Numa altura em que O Livro de Imagem (assim mesmo, no singular) choca alguns, faz outros coçar a cabeça e rende outros tantos, valerá a pena aproximar este último JLG do seu ‘opus’, O Acossado. Entre o primeiro e o último. Será que o opus elimina o topus?, como o título do tal ciclo da Cinemateca? Ainda que, naturalmente, sem a vontade que este seja o derradeiro. Quanto mais não seja para peceber, indagar, se mudou assim tanto a atitude de encarar o cinema como ‘território de experimentação’. Não se dizia que bastava ter uma rapariga e uma pistola para termos um filme?

Quando pensamos, por exemplo, na incrível cena inicial em que Jean-Paul Belmondo, e através dele aquele poema cinematográfico chamado Michel Poicard, sublinha-se a ruptura com o cinema clássico de Hollywood, apesar de ser habitado por toda a memória do cinema, ao mesmo tempo que abre a janela para essa  magnífica arte da apropriação com a história. Hoje, quando Godard manipula os materiais fílimcos, quais fragmentos de imagens, quase usando material que parece de ‘rascunho’, tal é tão deplorável a qualidade (intencional?) da imagens, será que não exerce uma atitude ainda mais radical? Desde logo por colar estes pedaços de imagem numa História Universal bem mais lata. Claro com as guerras, que fizeram com que o cinema se desprendesse do mero entretenimento e fizesse as personagens olharem para si mesmas. E assim trazer a modernidade ao cinema.

Este é o filme em que Godard se vinga de Bogart e Bacall, filmando Jean Seberg a saltitar na passadeira, ou Belmondo a tombar na passadeira na cena final depois dela o trair. Sim, Seberg gostava de ser Ingrid Bergman. Verdadeiramente “dégeulasse” como diria Poicard. Sim, aqui não há spoilers, porque este é um filme que merece ser triturado e digerido. Tal qual como Godard faz a triturar filmes no Livro de Imagem. Por isso mesmo é um clássico, pois poder ser repetido e reinventado. Foi isso o que Godard fez com os clássicos, foi isso que a nouvelle vague fez com os paradigmas do cinema americano. Tal como Paulo Rocha fez com o o ‘establishment’ dos anos 50 em Verdes Anos.

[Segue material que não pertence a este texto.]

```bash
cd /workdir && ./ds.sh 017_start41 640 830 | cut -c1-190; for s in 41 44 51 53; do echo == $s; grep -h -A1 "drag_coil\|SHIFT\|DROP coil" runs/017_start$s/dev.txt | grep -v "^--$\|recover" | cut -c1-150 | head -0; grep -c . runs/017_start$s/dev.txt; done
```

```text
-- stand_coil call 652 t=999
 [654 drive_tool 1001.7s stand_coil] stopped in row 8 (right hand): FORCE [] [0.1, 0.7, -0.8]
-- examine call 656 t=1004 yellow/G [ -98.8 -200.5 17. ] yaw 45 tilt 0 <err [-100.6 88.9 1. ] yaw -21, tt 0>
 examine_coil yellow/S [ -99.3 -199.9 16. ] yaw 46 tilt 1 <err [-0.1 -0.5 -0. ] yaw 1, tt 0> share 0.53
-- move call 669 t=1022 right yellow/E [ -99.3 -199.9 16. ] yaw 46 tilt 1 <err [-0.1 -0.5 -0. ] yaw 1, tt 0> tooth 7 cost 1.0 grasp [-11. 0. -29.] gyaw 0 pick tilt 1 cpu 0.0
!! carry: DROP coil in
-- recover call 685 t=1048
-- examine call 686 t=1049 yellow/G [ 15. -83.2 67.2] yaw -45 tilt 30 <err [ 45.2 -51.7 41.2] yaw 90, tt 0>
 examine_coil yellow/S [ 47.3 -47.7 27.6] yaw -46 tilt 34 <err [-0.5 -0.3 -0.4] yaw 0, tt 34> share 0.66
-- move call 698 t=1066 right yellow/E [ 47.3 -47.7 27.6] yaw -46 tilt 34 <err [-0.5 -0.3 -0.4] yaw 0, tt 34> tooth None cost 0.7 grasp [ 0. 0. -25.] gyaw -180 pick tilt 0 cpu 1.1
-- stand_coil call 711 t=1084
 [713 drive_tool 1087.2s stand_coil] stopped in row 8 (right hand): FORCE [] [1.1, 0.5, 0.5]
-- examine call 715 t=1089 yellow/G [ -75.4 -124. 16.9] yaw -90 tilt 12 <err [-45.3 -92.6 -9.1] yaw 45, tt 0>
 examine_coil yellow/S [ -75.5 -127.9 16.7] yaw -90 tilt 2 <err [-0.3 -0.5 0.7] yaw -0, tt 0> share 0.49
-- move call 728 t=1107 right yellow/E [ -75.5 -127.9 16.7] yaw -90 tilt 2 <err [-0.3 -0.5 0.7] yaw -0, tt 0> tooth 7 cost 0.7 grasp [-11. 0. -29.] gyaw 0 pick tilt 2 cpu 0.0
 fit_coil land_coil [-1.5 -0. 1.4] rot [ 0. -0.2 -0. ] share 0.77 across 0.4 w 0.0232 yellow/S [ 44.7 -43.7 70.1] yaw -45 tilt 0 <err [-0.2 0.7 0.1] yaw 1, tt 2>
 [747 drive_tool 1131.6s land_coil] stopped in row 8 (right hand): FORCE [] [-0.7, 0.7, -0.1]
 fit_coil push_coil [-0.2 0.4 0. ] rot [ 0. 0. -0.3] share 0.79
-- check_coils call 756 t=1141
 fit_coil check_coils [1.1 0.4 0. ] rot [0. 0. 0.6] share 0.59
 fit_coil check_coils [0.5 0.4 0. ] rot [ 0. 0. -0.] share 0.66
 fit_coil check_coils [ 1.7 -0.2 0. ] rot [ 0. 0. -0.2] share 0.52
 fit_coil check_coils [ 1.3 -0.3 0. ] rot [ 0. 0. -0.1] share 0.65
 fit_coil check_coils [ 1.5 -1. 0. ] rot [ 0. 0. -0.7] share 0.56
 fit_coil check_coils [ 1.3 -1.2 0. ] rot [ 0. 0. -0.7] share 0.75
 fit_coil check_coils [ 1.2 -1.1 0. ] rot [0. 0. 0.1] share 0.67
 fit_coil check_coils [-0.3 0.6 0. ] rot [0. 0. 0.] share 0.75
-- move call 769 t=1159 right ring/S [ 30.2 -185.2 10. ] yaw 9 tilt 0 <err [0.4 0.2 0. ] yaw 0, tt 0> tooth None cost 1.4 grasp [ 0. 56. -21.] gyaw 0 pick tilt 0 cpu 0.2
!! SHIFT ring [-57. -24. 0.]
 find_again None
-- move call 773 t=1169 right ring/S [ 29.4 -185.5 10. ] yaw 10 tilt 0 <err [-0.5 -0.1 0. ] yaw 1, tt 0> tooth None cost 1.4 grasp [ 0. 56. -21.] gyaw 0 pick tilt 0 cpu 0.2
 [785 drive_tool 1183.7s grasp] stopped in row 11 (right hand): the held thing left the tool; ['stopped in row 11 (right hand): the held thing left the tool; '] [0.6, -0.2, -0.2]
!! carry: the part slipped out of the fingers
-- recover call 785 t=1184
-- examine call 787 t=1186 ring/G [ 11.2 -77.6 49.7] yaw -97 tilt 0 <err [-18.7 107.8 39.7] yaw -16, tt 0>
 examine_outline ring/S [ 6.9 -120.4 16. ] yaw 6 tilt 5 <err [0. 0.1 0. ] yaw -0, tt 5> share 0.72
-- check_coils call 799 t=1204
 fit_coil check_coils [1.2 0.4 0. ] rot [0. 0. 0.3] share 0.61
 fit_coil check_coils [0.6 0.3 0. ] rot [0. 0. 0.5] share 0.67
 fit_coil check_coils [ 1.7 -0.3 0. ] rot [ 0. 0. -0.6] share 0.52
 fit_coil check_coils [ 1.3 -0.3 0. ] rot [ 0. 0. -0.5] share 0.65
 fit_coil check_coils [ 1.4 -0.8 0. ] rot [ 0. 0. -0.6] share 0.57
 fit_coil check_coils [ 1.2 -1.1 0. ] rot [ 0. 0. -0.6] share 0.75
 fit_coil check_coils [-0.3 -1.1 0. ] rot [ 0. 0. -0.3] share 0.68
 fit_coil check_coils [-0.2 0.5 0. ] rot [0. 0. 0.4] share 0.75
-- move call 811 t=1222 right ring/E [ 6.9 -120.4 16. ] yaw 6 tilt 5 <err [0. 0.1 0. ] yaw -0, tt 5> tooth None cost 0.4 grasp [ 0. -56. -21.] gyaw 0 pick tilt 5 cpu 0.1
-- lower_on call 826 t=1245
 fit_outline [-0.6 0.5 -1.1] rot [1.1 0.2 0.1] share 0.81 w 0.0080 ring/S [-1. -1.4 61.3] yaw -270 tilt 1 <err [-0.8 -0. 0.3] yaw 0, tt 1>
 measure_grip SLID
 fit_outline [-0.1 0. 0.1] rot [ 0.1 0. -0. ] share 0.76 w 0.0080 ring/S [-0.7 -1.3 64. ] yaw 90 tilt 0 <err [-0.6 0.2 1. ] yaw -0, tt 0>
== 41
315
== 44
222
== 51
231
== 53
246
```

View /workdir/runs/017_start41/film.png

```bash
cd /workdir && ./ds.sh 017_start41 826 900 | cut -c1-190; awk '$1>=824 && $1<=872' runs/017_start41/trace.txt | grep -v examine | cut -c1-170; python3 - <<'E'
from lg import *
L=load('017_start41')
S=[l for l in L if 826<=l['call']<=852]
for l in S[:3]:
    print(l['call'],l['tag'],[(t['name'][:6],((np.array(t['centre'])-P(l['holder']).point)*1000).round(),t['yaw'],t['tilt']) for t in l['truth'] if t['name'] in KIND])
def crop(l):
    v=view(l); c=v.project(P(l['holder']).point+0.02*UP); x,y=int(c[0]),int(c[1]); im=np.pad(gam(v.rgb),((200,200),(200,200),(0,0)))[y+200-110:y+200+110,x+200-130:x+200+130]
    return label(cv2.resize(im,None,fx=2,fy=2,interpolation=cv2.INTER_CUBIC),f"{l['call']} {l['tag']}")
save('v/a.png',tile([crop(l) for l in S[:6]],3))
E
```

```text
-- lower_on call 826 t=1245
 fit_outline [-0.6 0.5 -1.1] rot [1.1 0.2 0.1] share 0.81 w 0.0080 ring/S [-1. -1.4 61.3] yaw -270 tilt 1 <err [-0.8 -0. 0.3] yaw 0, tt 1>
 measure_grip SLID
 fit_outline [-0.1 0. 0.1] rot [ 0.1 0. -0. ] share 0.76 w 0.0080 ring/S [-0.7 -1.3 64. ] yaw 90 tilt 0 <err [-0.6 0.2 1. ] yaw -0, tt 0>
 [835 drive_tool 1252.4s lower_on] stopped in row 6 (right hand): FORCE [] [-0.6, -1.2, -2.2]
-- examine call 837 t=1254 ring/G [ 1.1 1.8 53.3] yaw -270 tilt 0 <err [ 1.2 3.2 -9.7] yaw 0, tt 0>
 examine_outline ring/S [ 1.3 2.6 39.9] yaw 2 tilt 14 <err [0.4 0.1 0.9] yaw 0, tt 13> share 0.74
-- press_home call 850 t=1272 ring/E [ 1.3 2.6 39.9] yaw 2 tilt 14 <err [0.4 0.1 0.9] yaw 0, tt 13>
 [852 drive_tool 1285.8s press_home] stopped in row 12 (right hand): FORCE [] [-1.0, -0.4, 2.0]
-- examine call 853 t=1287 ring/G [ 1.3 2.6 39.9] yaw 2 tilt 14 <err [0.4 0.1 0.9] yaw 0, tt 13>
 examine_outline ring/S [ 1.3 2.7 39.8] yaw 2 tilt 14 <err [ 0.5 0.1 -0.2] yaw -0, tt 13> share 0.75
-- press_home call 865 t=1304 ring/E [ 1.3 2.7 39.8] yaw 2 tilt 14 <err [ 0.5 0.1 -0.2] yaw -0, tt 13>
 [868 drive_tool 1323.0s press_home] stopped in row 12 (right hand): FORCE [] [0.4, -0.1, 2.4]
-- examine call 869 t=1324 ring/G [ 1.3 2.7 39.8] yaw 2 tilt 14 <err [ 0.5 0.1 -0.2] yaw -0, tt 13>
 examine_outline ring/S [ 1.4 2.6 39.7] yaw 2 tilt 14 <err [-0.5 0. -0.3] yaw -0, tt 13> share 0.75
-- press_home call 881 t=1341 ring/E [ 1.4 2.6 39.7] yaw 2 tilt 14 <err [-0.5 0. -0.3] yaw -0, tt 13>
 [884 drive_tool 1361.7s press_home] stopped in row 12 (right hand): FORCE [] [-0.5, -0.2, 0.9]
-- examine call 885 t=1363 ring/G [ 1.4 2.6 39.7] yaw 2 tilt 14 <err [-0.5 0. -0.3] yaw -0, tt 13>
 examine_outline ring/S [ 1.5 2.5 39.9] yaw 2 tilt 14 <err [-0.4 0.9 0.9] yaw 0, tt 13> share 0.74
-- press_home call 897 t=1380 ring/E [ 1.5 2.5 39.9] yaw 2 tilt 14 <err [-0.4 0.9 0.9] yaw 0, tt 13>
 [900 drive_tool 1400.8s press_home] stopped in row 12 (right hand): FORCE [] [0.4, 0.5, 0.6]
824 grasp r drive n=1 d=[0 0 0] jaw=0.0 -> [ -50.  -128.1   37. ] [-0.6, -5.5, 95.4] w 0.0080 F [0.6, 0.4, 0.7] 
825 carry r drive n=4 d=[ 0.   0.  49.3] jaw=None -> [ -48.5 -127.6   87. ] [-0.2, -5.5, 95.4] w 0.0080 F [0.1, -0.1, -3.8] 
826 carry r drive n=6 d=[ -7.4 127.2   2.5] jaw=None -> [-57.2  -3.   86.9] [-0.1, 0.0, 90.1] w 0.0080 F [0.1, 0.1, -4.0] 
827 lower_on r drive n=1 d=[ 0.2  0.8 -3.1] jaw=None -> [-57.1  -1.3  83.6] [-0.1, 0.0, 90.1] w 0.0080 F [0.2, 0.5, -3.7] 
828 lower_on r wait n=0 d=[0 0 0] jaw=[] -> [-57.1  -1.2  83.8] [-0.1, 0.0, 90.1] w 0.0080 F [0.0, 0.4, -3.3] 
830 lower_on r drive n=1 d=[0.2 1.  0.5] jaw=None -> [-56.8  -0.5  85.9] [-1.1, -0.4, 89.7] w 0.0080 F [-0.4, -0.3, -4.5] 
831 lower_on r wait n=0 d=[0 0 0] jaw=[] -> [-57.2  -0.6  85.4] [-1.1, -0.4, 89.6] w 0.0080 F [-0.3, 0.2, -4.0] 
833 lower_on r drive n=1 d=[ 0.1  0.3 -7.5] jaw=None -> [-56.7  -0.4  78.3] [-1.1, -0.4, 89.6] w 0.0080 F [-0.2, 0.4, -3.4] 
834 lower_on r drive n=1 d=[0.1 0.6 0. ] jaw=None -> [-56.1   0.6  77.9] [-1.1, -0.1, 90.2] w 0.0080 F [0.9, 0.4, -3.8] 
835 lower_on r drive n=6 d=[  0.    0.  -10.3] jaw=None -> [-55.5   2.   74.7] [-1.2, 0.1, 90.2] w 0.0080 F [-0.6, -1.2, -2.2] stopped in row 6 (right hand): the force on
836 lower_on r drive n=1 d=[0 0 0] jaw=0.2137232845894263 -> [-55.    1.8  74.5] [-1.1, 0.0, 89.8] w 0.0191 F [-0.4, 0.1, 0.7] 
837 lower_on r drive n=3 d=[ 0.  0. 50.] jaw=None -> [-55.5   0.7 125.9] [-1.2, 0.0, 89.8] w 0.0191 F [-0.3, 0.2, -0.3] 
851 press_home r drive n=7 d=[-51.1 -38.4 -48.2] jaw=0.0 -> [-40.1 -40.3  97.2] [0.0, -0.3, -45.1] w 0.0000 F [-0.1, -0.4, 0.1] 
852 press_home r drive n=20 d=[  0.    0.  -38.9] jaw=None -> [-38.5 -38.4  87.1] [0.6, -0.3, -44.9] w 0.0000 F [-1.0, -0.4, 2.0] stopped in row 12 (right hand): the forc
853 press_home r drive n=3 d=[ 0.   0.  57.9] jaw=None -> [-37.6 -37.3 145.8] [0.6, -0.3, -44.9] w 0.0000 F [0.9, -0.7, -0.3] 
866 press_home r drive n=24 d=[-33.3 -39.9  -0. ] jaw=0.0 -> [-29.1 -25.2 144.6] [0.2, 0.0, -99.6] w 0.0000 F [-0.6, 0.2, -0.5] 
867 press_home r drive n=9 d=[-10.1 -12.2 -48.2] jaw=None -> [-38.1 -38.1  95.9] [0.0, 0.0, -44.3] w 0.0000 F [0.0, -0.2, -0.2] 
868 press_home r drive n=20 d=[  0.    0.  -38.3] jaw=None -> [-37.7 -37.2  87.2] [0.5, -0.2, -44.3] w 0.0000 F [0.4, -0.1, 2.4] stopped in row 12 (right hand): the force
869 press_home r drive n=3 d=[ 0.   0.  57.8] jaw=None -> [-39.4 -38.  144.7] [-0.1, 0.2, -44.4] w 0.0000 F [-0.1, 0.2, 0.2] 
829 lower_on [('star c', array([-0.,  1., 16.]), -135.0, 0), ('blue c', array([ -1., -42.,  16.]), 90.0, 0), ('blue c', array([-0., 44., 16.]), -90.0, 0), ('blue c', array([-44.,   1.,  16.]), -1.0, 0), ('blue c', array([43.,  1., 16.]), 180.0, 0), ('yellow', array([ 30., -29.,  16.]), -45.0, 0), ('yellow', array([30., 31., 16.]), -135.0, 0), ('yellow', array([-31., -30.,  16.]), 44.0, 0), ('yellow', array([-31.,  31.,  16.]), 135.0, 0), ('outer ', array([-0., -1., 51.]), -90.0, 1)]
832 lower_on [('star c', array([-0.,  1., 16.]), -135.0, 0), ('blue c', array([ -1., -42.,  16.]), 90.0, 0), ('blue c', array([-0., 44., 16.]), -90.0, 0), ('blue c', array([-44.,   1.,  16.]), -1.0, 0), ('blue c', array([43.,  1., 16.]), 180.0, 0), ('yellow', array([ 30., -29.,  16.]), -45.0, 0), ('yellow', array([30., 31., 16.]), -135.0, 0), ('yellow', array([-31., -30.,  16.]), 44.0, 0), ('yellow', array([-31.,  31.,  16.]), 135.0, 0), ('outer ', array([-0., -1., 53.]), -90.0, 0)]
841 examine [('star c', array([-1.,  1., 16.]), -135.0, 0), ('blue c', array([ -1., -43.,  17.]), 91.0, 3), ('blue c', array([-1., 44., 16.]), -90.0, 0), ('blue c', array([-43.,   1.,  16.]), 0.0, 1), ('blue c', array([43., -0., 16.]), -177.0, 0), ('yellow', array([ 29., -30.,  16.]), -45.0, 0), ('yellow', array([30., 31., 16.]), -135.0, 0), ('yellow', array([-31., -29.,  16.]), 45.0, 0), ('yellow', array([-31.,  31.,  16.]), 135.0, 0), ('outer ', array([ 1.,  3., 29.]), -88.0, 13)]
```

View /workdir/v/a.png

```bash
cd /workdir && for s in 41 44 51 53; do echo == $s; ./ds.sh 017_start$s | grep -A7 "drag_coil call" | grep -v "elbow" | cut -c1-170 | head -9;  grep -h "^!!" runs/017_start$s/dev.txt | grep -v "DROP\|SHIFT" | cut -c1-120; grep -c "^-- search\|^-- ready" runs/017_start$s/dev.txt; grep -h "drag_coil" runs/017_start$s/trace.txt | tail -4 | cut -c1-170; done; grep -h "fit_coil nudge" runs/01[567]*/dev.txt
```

Nessa sequência inicial percebemos também como a montagem sugere uma nova linguagem, como se bastasse a si própria, quase em jeito de monólogo. Et maintenant, je fonce, Alphonse, como que a dizer, agora é sempre a abrir neste caminho de liberdade e audácia de filmar. Porque é também um monólogo, embora interior, aquele que Poicard sugere ao criar esta personagem desconcertante. Para o próprio cinema, e para a sua relação de amor-ódio com Hollywood. Michel olha para a câmara como num desafio que ultrapassa o ecrã, que inventa algo de novo, como uma espécie de improvisão em estilo jazz. Aqui não há polícias e ladrões, porque quem roubou o cinema foi Godard. Apropriou-se da memória do cinema para nos oferecer essa cumplicidade que parece fazer explodir o cinema.

É um pouco isso que acontece em O Livro de Imagem, já que vemos literalmente essas feridas no ecrã, seja pelo rebentamento cromático, pela manipulação furiosa dos tais fragmentos de filmes, fundidos com reportagens do presente. Dir-se-ia, o cinema em marcha. Ou como prefere João-Mário Grilo dizer que “este é o último filme clássico e o primeiro filme moderno”.